Natalie Sue is a Canadian author of Iranian and British descent. She spent her formative years moving around western Canada with a brief stint in Scotland, where she discovered her passion for storytelling as a means of connection and reading as a means of comfort. When she’s not writing, she enjoys bingeing great and terrible TV, attempting pottery and procuring houseplants. She lives in Calgary with her husband, daughter and dog. I HOPE THIS FINDS YOU WELL is her debut novel.

Natalie Sue

Books by Natalie Sue

by Natalie Sue - Fiction, Humor, Women's Fiction

One day is all it takes for Mona’s life to implode.

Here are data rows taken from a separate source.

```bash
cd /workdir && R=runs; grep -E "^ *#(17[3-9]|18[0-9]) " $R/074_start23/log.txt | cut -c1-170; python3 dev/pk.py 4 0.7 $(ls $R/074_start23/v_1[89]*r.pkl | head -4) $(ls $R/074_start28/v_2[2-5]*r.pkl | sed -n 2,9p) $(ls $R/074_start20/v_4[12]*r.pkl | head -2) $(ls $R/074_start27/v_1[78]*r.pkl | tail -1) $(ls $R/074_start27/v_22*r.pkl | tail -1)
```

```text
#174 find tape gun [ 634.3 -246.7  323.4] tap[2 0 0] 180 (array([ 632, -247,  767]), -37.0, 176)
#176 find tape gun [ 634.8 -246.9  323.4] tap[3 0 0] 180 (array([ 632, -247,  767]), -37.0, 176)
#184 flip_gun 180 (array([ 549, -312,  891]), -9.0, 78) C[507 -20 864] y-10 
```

After years of climbing at her marketing firm, she was supposed to be getting promoted and finally moving out of her crumbling apartment building. Instead, she’s jobless, aimless, and still stuck in a space barely big enough for a yoga mat. Then her eccentric landlady takes a tumble and asks Mona to step in as the building’s reluctant super. The deal is simple: help prep the place for sale, and she can secure the upgrade she’s been chasing. But that’s easier said than done when the neighbors treat “boundaries” as optional. As Mona gets pulled deeper into the building’s chaos --- and closer to the people inside it --- she’s forced to confront what, and who, she’s really been trying to outrun. Sometimes, the place you’re desperate to leave is the one that finally shows you who you are.

by Natalie Sue - Fiction, Humor, Women's Fiction

As far as Jolene is concerned, her interactions with her colleagues should start and end with her official duties as an admin for Supershops, Inc. Unfortunately, her irritating, incompetent coworkers don’t seem to understand the importance of boundaries. Her secret to survival? She vents her grievances in petty email postscripts, then changes the text color to white so no one can see. That is until one of her secret messages is exposed. Her punishment: sensitivity training (led by the suspiciously friendly HR guy, Cliff) and rigorous email restrictions. When an IT mix-up grants her access to her entire department’s private emails and DMs, Jolene knows she should report it. But who could resist reading what their coworkers are really saying? And when she discovers layoffs are coming, she realizes this just might be the key to saving her job.